How to Decide: A Practical Framework

Choosing between upskilling and reskilling isn’t a coin toss,  it’s about matching training to business reality. Here are six guiding questions every leader should ask:

1. Is The Disruption Incremental Or Structural?

  • Gradual tweaks → upskill. New software rollouts, compliance updates, or workflow shifts? A short course or tool training usually does the trick.
  • Radical shifts → reskill. If automation is about to replace an entire process, teaching staff a new spreadsheet shortcut won’t cut it. They’ll need whole new roles.
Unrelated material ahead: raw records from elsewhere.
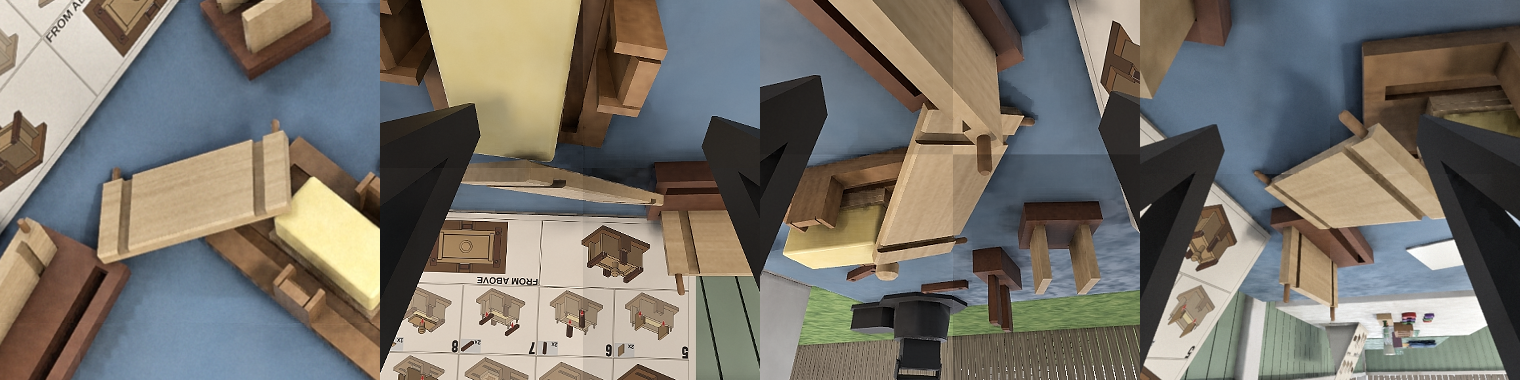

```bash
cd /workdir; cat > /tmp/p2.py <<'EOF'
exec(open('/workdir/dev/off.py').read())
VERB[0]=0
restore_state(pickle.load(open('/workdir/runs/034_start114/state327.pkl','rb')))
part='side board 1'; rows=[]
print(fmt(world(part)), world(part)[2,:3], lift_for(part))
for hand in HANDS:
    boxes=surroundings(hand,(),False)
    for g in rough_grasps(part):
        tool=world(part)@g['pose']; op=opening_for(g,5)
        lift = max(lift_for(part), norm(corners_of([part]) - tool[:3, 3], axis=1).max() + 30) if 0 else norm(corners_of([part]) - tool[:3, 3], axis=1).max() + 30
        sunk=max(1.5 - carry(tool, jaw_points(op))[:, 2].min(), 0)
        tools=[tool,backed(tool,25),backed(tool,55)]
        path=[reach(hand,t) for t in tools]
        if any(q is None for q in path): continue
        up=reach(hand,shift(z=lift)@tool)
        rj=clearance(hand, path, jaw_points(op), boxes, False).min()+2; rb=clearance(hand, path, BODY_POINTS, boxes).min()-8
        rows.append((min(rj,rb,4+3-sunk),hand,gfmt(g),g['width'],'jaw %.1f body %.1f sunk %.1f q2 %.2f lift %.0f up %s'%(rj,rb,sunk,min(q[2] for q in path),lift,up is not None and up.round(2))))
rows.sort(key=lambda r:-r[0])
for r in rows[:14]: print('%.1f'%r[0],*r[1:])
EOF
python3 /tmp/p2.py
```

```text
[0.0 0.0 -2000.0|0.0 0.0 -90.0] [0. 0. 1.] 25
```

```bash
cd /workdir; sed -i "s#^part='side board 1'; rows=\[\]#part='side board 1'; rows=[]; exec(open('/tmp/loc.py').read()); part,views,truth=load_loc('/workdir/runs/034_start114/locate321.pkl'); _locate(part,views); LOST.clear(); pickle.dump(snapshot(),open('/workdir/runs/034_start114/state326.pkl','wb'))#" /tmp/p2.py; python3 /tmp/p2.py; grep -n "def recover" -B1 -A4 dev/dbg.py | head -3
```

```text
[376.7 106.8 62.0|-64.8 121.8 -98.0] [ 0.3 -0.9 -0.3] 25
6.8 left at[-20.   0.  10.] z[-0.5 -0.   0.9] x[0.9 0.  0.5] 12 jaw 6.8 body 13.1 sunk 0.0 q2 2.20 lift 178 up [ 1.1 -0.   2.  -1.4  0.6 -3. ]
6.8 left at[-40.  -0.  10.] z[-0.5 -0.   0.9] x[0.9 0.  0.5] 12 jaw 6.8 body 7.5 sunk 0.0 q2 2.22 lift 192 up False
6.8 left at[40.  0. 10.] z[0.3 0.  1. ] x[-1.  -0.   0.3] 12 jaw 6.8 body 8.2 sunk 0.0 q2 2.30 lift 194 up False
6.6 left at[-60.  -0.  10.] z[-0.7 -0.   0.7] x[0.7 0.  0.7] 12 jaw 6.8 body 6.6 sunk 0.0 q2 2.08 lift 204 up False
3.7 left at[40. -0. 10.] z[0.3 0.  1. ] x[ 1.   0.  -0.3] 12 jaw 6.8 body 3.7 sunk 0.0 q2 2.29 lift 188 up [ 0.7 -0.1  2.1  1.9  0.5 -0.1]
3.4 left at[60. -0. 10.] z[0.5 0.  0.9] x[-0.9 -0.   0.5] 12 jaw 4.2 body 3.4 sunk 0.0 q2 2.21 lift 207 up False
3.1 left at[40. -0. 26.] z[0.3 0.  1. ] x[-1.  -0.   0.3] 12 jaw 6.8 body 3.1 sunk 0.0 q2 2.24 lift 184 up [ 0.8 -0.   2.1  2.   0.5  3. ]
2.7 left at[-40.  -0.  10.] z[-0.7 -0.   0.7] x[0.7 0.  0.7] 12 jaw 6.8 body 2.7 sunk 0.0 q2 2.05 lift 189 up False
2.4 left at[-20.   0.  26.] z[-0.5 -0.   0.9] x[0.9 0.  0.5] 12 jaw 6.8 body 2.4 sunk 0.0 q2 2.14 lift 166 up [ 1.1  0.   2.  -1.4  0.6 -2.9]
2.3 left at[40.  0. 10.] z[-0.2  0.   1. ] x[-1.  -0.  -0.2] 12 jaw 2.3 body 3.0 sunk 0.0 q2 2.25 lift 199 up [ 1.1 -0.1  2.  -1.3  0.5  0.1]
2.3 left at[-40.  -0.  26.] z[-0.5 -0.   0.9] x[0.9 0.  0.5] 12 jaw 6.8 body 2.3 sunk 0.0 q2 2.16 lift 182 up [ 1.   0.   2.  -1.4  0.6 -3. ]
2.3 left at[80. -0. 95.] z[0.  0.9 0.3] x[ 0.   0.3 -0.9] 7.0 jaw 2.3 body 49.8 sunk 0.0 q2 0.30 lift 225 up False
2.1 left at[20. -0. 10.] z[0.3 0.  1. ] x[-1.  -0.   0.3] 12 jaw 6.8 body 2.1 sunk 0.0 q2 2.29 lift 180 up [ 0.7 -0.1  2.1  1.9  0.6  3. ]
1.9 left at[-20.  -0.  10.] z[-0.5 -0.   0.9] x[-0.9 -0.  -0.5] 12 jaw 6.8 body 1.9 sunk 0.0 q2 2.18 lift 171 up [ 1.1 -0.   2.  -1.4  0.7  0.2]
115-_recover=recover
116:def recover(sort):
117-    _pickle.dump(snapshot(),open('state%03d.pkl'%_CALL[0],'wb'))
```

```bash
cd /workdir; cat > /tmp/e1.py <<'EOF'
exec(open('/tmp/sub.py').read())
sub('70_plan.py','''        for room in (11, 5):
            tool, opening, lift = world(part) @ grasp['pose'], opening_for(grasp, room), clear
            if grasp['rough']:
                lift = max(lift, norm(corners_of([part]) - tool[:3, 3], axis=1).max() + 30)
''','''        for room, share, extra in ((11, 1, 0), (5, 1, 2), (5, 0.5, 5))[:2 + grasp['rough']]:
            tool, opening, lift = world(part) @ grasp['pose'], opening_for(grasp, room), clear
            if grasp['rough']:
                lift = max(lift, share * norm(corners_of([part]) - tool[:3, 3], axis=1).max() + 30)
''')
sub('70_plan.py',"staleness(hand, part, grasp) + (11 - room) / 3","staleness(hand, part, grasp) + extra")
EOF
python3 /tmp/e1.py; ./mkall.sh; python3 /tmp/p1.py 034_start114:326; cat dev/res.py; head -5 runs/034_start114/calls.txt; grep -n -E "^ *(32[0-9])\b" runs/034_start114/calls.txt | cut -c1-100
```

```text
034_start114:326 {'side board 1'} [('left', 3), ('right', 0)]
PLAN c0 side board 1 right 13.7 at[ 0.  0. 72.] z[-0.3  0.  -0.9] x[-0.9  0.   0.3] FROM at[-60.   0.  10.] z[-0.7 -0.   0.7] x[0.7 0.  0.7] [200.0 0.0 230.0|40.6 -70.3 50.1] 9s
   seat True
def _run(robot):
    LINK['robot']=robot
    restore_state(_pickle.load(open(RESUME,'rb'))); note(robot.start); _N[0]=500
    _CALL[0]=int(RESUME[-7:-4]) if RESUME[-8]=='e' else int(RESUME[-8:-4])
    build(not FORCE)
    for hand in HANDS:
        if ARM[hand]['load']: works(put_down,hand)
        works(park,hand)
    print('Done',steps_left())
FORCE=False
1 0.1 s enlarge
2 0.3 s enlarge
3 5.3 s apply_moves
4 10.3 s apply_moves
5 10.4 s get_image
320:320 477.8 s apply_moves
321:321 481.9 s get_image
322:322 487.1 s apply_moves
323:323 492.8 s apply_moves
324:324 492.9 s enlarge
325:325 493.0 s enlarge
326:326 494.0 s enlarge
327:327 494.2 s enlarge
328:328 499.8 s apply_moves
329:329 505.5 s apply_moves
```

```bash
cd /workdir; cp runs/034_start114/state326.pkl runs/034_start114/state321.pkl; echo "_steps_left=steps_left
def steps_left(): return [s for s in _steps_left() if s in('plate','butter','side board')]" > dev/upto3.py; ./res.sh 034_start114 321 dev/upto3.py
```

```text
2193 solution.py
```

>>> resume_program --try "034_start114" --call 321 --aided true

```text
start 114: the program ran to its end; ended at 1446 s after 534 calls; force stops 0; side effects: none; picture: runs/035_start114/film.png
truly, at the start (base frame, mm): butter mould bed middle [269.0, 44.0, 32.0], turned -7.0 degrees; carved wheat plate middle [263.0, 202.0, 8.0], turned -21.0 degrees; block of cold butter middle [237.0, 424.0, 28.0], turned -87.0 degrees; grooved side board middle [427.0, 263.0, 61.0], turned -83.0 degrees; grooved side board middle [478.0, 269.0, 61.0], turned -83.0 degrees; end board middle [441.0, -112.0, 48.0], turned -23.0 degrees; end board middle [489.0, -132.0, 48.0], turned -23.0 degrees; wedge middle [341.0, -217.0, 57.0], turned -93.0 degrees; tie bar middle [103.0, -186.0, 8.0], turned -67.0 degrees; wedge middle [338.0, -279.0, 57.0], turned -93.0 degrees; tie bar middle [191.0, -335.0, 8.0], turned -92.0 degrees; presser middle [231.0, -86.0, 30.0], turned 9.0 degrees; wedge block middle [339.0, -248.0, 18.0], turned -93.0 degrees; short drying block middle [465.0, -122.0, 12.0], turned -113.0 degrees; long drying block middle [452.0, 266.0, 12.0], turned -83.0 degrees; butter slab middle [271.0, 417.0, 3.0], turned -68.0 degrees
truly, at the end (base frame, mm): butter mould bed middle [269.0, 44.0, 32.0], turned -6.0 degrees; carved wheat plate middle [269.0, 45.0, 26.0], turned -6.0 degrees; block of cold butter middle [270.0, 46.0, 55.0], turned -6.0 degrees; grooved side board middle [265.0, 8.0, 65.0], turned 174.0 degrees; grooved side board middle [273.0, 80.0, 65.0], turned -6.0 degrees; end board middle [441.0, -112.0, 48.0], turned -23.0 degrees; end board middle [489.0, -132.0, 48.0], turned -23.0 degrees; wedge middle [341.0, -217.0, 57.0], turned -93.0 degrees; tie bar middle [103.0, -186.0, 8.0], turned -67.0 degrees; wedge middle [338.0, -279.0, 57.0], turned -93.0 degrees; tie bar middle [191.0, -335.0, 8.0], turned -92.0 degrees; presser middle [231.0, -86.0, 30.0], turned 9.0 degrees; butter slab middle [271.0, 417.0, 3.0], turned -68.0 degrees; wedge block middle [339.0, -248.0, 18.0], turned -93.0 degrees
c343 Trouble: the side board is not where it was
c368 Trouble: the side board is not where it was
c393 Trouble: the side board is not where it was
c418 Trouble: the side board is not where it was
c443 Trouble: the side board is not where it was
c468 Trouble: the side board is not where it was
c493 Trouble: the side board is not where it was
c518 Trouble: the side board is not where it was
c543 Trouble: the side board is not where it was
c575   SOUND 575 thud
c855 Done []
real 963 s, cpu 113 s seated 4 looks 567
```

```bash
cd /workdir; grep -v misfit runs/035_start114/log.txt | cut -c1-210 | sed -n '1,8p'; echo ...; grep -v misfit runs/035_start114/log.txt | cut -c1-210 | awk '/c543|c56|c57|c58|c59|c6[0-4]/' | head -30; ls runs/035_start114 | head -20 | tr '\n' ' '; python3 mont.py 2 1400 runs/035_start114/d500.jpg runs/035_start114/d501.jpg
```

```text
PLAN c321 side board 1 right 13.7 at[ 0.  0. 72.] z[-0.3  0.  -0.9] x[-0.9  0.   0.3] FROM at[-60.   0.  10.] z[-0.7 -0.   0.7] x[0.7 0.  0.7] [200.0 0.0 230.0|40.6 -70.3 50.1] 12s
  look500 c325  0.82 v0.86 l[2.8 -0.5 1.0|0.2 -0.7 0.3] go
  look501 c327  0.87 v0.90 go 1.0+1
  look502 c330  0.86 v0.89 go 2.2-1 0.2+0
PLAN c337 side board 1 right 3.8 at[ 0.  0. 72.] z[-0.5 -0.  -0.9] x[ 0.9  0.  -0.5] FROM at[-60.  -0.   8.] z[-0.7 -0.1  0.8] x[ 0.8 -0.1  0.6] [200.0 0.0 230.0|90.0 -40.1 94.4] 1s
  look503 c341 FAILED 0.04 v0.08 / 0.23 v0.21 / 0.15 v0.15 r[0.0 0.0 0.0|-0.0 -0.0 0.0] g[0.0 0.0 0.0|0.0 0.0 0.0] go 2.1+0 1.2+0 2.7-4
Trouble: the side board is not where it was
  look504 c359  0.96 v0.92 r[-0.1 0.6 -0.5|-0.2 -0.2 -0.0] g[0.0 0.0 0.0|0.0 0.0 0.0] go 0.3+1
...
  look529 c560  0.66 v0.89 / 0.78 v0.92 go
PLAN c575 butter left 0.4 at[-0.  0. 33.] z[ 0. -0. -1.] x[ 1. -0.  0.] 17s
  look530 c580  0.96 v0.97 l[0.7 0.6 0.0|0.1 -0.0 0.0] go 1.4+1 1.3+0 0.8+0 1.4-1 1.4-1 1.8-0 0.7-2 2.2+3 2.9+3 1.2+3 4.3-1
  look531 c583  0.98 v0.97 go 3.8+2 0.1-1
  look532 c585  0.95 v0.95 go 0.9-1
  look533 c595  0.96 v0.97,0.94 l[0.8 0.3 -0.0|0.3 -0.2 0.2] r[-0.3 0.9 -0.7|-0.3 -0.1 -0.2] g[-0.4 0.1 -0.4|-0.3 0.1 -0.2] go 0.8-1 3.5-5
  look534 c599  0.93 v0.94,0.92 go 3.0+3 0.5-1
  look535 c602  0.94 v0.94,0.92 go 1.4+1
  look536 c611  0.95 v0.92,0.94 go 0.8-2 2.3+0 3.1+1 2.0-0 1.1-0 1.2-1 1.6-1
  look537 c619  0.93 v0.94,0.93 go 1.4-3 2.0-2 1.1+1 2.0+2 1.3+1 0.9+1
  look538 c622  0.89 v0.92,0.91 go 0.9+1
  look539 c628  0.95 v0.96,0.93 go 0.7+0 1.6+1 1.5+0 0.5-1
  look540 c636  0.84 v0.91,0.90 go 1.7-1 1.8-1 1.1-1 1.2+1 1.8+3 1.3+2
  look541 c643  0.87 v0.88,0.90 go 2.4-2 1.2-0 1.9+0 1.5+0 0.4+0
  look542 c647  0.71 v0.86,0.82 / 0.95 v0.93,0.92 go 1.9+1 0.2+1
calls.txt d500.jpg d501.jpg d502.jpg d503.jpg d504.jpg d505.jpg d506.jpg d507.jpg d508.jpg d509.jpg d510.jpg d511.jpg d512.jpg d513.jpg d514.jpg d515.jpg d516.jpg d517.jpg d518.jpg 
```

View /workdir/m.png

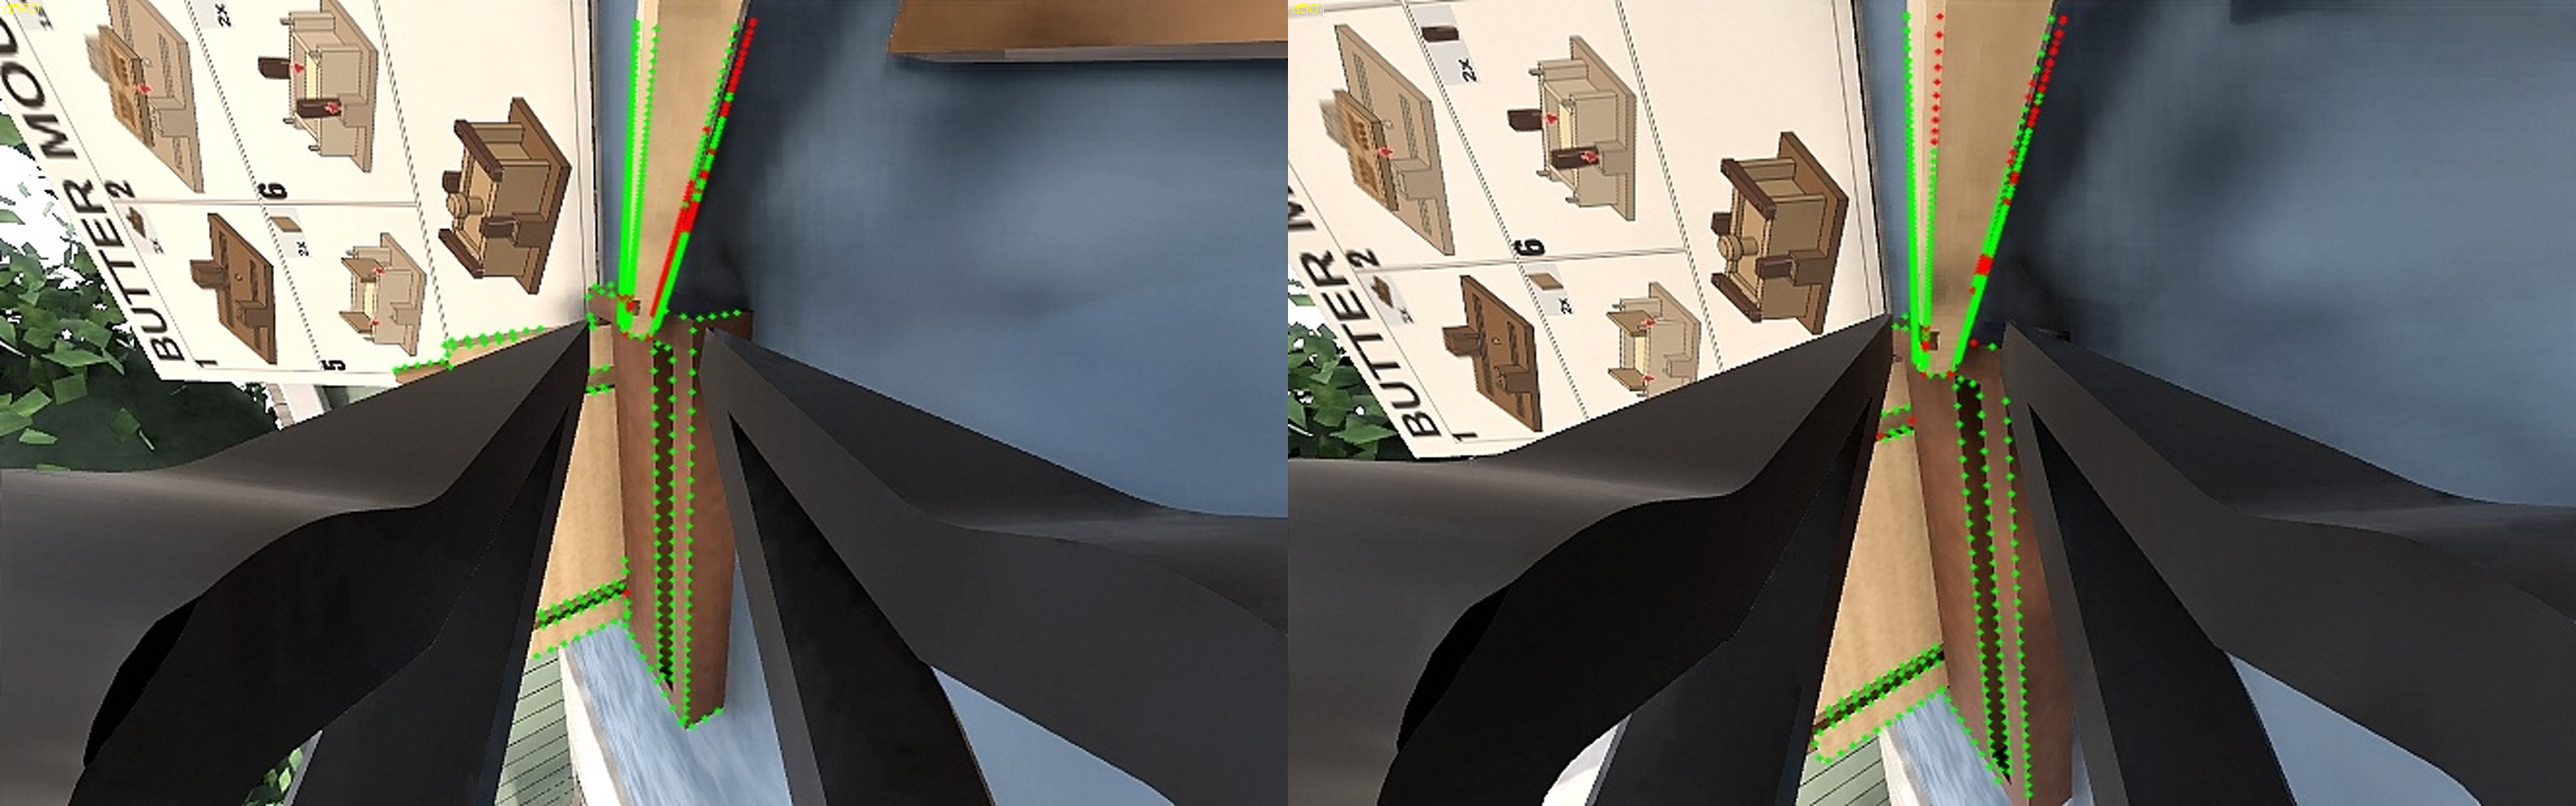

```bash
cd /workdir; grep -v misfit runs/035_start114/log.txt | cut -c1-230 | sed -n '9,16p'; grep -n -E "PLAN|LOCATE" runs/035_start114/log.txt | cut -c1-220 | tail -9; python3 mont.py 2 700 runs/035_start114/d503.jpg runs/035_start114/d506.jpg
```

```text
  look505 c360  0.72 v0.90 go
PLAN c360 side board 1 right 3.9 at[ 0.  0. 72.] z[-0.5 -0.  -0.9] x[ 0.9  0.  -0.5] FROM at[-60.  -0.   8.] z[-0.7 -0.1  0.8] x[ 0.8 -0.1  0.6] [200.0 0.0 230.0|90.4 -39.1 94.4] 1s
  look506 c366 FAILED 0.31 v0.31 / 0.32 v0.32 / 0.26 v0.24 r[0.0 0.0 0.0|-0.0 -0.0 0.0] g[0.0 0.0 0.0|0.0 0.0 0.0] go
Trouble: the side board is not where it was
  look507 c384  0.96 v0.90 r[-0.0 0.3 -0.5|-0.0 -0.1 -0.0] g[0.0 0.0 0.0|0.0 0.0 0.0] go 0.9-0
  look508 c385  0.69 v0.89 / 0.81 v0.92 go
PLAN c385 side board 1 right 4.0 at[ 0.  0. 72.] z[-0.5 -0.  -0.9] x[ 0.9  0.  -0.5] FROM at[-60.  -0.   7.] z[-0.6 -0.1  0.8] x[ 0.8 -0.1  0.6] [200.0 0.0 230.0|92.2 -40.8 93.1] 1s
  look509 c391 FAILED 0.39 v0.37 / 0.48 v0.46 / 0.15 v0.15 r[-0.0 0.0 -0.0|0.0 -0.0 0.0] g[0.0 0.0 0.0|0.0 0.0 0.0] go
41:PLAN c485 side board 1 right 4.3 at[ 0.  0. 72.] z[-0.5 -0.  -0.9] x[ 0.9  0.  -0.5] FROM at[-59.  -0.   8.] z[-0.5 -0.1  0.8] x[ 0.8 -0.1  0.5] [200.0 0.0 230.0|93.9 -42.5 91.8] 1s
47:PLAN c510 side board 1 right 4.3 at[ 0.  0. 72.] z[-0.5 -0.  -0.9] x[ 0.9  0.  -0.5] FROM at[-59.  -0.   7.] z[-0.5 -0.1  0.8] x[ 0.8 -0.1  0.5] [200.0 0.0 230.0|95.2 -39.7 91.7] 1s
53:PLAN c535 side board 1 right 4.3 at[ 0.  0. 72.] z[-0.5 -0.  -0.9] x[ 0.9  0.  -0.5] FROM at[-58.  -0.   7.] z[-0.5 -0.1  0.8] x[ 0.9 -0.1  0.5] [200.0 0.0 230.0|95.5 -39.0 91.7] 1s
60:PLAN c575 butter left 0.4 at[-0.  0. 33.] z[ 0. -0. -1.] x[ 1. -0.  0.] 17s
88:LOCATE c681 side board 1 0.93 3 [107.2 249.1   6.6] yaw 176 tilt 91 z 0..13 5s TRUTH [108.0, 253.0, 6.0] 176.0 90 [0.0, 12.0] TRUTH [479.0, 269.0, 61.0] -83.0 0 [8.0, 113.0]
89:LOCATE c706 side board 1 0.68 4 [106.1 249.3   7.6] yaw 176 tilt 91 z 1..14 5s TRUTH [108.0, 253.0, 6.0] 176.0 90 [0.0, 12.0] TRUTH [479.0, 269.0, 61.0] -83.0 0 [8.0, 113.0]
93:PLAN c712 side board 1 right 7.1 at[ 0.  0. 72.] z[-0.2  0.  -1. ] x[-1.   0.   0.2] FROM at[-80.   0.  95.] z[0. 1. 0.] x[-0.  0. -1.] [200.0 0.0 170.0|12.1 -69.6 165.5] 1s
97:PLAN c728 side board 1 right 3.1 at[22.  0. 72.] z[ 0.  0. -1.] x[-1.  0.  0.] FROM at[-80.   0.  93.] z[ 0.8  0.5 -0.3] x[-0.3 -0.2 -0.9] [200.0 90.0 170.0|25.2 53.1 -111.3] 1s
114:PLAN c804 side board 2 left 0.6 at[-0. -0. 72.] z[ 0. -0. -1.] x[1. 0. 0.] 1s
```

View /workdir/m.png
2. What skills will you need in 2–5 years?

  • Run a skills-gap analysis: What roles will grow (data analysts, compliance officers), and which will shrink (manual clerks)? Soft skills would always be in demand.
  • Balance short-term fixes with long-term planning.

3. What’s your time and cost horizon?

  • Upskilling = quicker, cheaper wins. Micro-learning, workshops, certifications.
  • Reskilling = longer, pricier but future-proof. More like an investment than an expense.

SMEs often lean on HRD Corp levy schemes for upskilling, while larger firms absorb the heavier reskilling costs.

4. Are Employees Ready For Change?

  • Even the best programme fails if no one shows up.
  • Gauge employee appetite for learning, surveys, pulse checks, or good old conversations with managers.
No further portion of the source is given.